Не столь уж важно, прав или неправ Ларсен — он вечно всем недоволен и часто усматривает обиду там, где ее нет и в помине; тяжело другое — сознавать, что случившееся стало предметом пересудов. Слова соученика глубоко уязвили Рембрандта, и он чуть было не брякнул: «Приятнее, когда к тебе придираются, чем когда тебя не замечают» — учитель почти не обращал внимания на Ларсена и Халдингена, отделываясь кивком головы, когда видел на их мольбертах что-нибудь сносное, и молчаливо пожимая плечами при грубых ошибках. Но юноша вовремя спохватился: Ларсен не столько злобен, сколько глуп, и в какой-то мере даже привязан к нему за то, что Рембрандт взял на себя однажды труд объяснить ему законы перспективы.
— Я понимал, что делаю не то, чего он требует. И даже ожидал нотации, — добавил он.

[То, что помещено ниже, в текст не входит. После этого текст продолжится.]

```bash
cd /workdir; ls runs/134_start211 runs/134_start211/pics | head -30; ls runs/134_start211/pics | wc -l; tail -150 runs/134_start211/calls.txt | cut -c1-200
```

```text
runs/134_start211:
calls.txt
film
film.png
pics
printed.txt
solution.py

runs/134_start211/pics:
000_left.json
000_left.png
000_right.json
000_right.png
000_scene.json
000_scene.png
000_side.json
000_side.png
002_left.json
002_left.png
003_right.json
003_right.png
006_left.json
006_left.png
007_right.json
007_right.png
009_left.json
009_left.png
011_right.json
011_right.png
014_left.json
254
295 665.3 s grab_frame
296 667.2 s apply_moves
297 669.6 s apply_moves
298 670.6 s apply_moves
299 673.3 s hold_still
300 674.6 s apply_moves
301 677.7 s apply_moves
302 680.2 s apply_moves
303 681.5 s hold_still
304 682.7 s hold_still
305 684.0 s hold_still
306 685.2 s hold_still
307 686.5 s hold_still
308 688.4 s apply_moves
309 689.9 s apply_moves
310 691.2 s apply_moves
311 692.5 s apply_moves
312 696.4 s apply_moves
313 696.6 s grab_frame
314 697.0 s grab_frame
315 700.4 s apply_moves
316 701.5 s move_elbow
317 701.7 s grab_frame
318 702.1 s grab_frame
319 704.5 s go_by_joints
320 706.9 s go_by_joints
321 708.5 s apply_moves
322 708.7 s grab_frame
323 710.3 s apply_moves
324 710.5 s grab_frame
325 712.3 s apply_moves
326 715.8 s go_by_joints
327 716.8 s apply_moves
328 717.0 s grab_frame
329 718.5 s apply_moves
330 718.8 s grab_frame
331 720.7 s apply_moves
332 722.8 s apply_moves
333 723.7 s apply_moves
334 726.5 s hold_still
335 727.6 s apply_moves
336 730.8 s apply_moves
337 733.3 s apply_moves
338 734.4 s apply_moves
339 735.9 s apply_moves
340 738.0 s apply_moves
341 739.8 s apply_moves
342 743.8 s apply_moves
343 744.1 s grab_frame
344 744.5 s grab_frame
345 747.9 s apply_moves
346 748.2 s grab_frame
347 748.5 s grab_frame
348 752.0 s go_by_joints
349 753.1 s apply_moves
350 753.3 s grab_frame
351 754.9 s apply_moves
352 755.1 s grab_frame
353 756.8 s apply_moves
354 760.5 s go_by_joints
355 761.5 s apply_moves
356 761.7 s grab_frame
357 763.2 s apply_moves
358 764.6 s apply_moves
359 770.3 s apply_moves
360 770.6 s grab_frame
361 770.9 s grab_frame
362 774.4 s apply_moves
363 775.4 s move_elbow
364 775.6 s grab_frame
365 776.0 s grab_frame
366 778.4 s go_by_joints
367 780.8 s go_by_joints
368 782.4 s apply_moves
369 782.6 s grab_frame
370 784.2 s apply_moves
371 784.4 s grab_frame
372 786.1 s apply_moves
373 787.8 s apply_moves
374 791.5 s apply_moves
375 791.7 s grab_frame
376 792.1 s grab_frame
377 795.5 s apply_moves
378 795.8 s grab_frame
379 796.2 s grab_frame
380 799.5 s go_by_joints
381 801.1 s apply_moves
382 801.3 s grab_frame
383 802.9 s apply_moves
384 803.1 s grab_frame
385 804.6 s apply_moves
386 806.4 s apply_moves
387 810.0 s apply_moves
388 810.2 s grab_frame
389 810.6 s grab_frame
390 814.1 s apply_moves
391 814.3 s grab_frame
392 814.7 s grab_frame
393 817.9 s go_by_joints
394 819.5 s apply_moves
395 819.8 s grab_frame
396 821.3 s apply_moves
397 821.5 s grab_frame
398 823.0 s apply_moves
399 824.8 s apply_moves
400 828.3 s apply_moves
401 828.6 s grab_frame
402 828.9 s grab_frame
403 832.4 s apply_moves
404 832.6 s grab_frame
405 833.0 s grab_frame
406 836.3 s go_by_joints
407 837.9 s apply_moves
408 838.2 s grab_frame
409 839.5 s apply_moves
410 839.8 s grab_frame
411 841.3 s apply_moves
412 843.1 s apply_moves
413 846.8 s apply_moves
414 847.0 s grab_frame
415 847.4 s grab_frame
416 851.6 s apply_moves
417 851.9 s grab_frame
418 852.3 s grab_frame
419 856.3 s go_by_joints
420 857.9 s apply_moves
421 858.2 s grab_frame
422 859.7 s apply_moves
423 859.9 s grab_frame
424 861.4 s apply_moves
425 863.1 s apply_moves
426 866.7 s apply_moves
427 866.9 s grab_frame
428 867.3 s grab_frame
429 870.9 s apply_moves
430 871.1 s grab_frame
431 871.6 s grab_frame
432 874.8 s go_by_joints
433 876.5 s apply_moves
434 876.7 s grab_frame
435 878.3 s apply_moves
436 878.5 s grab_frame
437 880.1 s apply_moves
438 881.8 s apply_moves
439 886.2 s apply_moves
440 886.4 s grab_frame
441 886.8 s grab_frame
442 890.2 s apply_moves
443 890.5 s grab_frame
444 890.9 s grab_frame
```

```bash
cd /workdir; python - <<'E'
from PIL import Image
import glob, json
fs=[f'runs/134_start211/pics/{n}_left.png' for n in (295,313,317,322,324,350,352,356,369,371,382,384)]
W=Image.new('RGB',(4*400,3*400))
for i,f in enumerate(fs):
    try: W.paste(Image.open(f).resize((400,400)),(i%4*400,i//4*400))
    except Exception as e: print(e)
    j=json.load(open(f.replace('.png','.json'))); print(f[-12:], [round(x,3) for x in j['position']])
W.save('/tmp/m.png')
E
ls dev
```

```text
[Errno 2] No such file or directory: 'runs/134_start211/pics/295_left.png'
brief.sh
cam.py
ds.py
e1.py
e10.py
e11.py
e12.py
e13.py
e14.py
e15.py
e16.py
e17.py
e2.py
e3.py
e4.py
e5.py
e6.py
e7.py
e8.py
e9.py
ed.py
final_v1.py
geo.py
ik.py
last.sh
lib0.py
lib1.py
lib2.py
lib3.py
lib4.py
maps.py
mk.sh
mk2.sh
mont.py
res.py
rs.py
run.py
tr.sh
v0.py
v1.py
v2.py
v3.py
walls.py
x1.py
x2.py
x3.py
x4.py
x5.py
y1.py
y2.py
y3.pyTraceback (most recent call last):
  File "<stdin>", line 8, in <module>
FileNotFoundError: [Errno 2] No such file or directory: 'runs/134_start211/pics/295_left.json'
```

— Да, но не такой! Он разговаривал с тобой так, словно в самом деле невзлюбил тебя.
«В самом деле невзлюбил тебя…». Слова эти не давали ему покоя до тех пор, пока Ян Ливенс, стряхнув с себя тупое оцепенение, не приподнялся на подушке. Он подпер рукой голову и откашлялся, чтобы привлечь к себе внимание.
— Ты слишком серьезно воспринимаешь всю эту историю, Ларсен, — начал он с напыщенностью, в которую все больше впадал, по мере того как учитель охладевал к нему. — Я живу здесь дольше вас всех и могу вас заверить — все это ерунда. Этого никогда бы не случилось, будь у нас другой натурщик. Просто учитель видел его не так, как Рембрандт, а они оба слишком упрямы, чтобы хоть чуточку уступить. Завтра все пойдет по-прежнему, словно ничего и не случилось. Учитель ничего не имеет против Рембрандта, ровным счетом ничего.